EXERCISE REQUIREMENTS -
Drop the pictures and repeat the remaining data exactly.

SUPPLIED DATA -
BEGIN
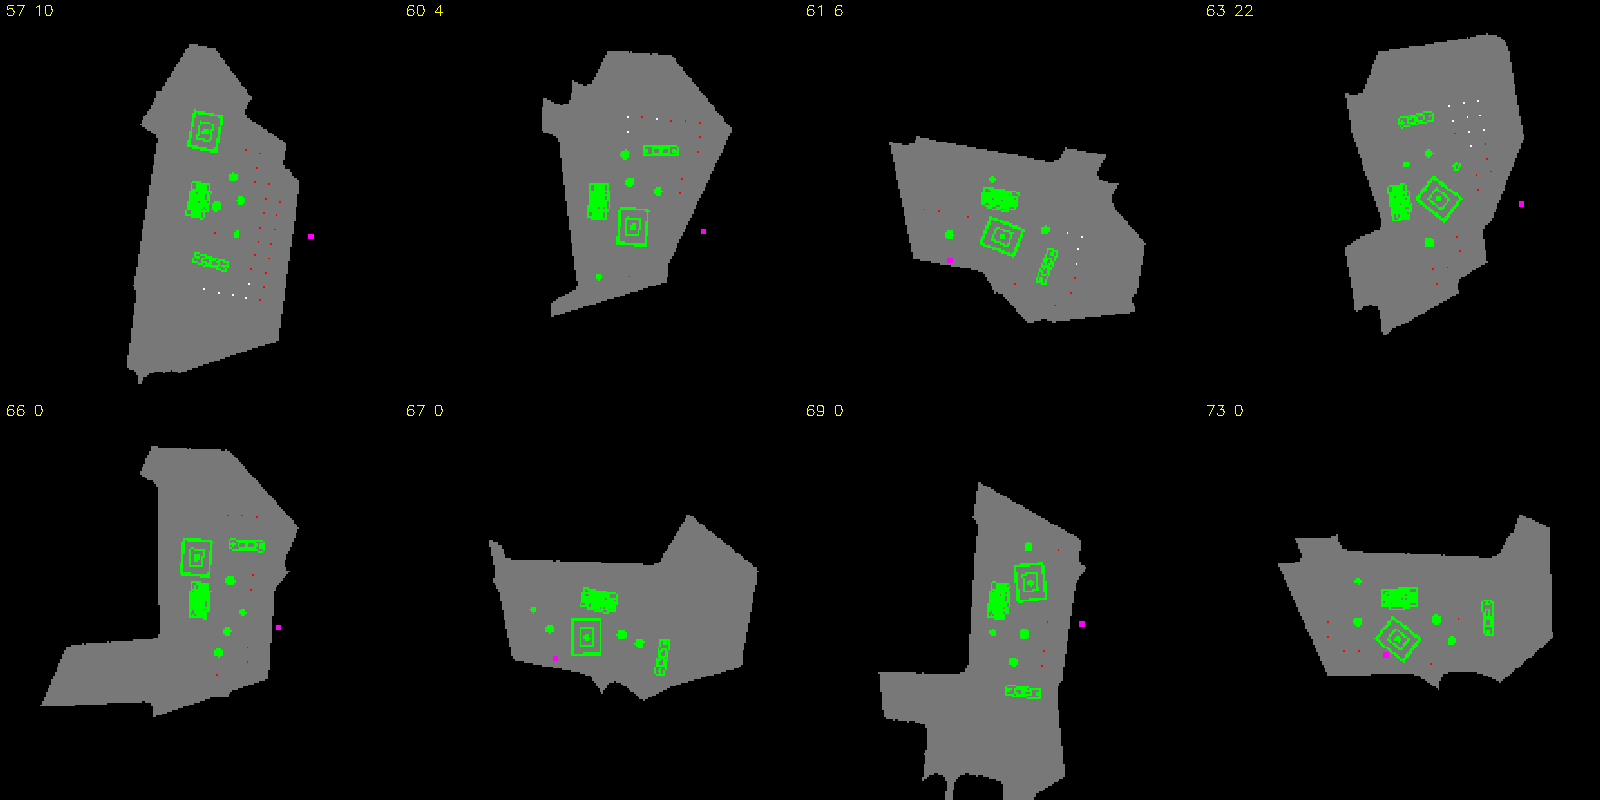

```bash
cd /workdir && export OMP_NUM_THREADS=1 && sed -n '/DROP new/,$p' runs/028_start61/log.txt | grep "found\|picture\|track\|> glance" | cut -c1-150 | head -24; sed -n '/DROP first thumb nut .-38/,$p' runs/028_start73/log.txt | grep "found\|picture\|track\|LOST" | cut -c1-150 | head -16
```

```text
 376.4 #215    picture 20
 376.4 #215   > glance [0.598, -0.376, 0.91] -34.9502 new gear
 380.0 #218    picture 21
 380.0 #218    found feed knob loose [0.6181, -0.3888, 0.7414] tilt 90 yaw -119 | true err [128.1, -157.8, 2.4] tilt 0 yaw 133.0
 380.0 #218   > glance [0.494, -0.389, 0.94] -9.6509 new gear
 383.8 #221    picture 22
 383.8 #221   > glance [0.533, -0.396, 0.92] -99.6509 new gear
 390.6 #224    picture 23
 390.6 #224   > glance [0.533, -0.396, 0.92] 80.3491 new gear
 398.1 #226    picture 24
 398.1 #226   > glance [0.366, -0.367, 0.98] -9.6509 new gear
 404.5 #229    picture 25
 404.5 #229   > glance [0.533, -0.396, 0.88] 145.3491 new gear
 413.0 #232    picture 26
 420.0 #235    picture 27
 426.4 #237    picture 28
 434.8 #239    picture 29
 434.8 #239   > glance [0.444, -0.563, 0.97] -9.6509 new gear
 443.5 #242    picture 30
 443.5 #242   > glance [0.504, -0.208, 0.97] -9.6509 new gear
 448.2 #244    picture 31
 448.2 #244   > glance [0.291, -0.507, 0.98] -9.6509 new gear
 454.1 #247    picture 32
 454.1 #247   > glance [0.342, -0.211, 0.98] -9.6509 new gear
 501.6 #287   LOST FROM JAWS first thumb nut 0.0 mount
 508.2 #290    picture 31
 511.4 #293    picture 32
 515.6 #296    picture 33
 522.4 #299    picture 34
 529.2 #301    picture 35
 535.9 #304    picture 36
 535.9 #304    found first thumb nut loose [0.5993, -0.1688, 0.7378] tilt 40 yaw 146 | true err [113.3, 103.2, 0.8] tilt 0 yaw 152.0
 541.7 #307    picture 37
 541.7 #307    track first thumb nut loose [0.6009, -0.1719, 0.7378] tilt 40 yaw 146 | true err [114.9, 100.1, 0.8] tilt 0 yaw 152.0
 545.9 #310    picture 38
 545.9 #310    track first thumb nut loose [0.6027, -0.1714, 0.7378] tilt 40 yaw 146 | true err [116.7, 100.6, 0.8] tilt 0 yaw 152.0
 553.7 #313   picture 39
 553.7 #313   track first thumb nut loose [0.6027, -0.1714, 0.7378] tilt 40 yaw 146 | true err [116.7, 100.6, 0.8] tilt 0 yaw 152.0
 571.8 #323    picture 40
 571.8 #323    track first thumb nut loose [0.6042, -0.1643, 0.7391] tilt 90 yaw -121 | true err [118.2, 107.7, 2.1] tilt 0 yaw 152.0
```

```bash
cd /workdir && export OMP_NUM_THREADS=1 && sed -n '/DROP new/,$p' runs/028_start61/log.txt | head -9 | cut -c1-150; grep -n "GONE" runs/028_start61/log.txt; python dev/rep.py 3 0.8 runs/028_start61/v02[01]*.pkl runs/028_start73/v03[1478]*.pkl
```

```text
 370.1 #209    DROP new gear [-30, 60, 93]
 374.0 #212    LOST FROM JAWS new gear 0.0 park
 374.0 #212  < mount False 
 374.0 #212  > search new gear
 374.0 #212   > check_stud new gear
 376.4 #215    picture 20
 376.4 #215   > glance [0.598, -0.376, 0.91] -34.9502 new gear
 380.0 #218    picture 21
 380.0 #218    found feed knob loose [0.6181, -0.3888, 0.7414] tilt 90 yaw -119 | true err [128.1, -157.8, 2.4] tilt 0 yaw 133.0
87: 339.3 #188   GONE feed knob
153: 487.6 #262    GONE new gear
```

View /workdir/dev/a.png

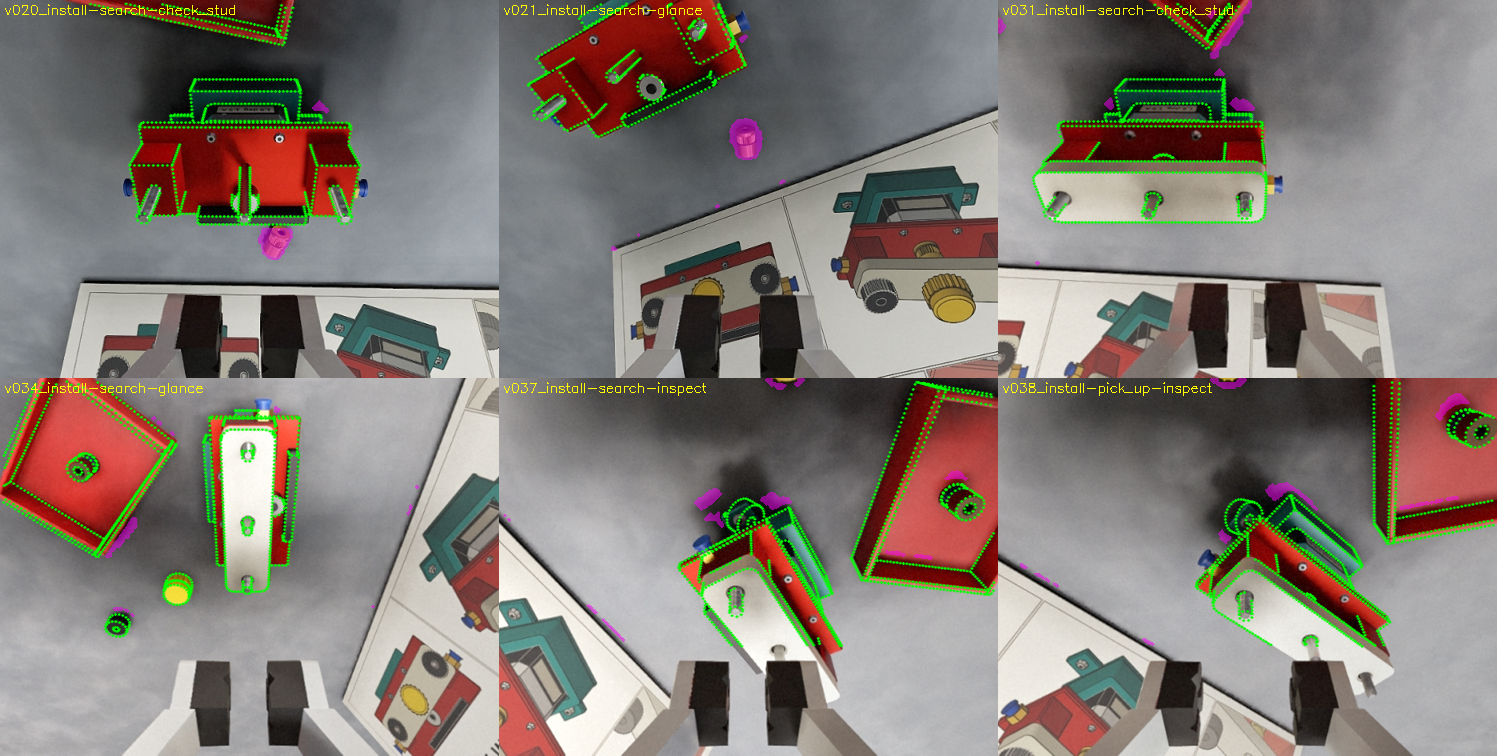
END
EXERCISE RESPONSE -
```bash
cd /workdir && export OMP_NUM_THREADS=1 && sed -n '/DROP new/,$p' runs/028_start61/log.txt | grep "found\|picture\|track\|> glance" | cut -c1-150 | head -24; sed -n '/DROP first thumb nut .-38/,$p' runs/028_start73/log.txt | grep "found\|picture\|track\|LOST" | cut -c1-150 | head -16
```

```text
 376.4 #215    picture 20
 376.4 #215   > glance [0.598, -0.376, 0.91] -34.9502 new gear
 380.0 #218    picture 21
 380.0 #218    found feed knob loose [0.6181, -0.3888, 0.7414] tilt 90 yaw -119 | true err [128.1, -157.8, 2.4] tilt 0 yaw 133.0
 380.0 #218   > glance [0.494, -0.389, 0.94] -9.6509 new gear
 383.8 #221    picture 22
 383.8 #221   > glance [0.533, -0.396, 0.92] -99.6509 new gear
 390.6 #224    picture 23
 390.6 #224   > glance [0.533, -0.396, 0.92] 80.3491 new gear
 398.1 #226    picture 24
 398.1 #226   > glance [0.366, -0.367, 0.98] -9.6509 new gear
 404.5 #229    picture 25
 404.5 #229   > glance [0.533, -0.396, 0.88] 145.3491 new gear
 413.0 #232    picture 26
 420.0 #235    picture 27
 426.4 #237    picture 28
 434.8 #239    picture 29
 434.8 #239   > glance [0.444, -0.563, 0.97] -9.6509 new gear
 443.5 #242    picture 30
 443.5 #242   > glance [0.504, -0.208, 0.97] -9.6509 new gear
 448.2 #244    picture 31
 448.2 #244   > glance [0.291, -0.507, 0.98] -9.6509 new gear
 454.1 #247    picture 32
 454.1 #247   > glance [0.342, -0.211, 0.98] -9.6509 new gear
 501.6 #287   LOST FROM JAWS first thumb nut 0.0 mount
 508.2 #290    picture 31
 511.4 #293    picture 32
 515.6 #296    picture 33
 522.4 #299    picture 34
 529.2 #301    picture 35
 535.9 #304    picture 36
 535.9 #304    found first thumb nut loose [0.5993, -0.1688, 0.7378] tilt 40 yaw 146 | true err [113.3, 103.2, 0.8] tilt 0 yaw 152.0
 541.7 #307    picture 37
 541.7 #307    track first thumb nut loose [0.6009, -0.1719, 0.7378] tilt 40 yaw 146 | true err [114.9, 100.1, 0.8] tilt 0 yaw 152.0
 545.9 #310    picture 38
 545.9 #310    track first thumb nut loose [0.6027, -0.1714, 0.7378] tilt 40 yaw 146 | true err [116.7, 100.6, 0.8] tilt 0 yaw 152.0
 553.7 #313   picture 39
 553.7 #313   track first thumb nut loose [0.6027, -0.1714, 0.7378] tilt 40 yaw 146 | true err [116.7, 100.6, 0.8] tilt 0 yaw 152.0
 571.8 #323    picture 40
 571.8 #323    track first thumb nut loose [0.6042, -0.1643, 0.7391] tilt 90 yaw -121 | true err [118.2, 107.7, 2.1] tilt 0 yaw 152.0
```

```bash
cd /workdir && export OMP_NUM_THREADS=1 && sed -n '/DROP new/,$p' runs/028_start61/log.txt | head -9 | cut -c1-150; grep -n "GONE" runs/028_start61/log.txt; python dev/rep.py 3 0.8 runs/028_start61/v02[01]*.pkl runs/028_start73/v03[1478]*.pkl
```

```text
 370.1 #209    DROP new gear [-30, 60, 93]
 374.0 #212    LOST FROM JAWS new gear 0.0 park
 374.0 #212  < mount False 
 374.0 #212  > search new gear
 374.0 #212   > check_stud new gear
 376.4 #215    picture 20
 376.4 #215   > glance [0.598, -0.376, 0.91] -34.9502 new gear
 380.0 #218    picture 21
 380.0 #218    found feed knob loose [0.6181, -0.3888, 0.7414] tilt 90 yaw -119 | true err [128.1, -157.8, 2.4] tilt 0 yaw 133.0
87: 339.3 #188   GONE feed knob
153: 487.6 #262    GONE new gear
```

View /workdir/dev/a.png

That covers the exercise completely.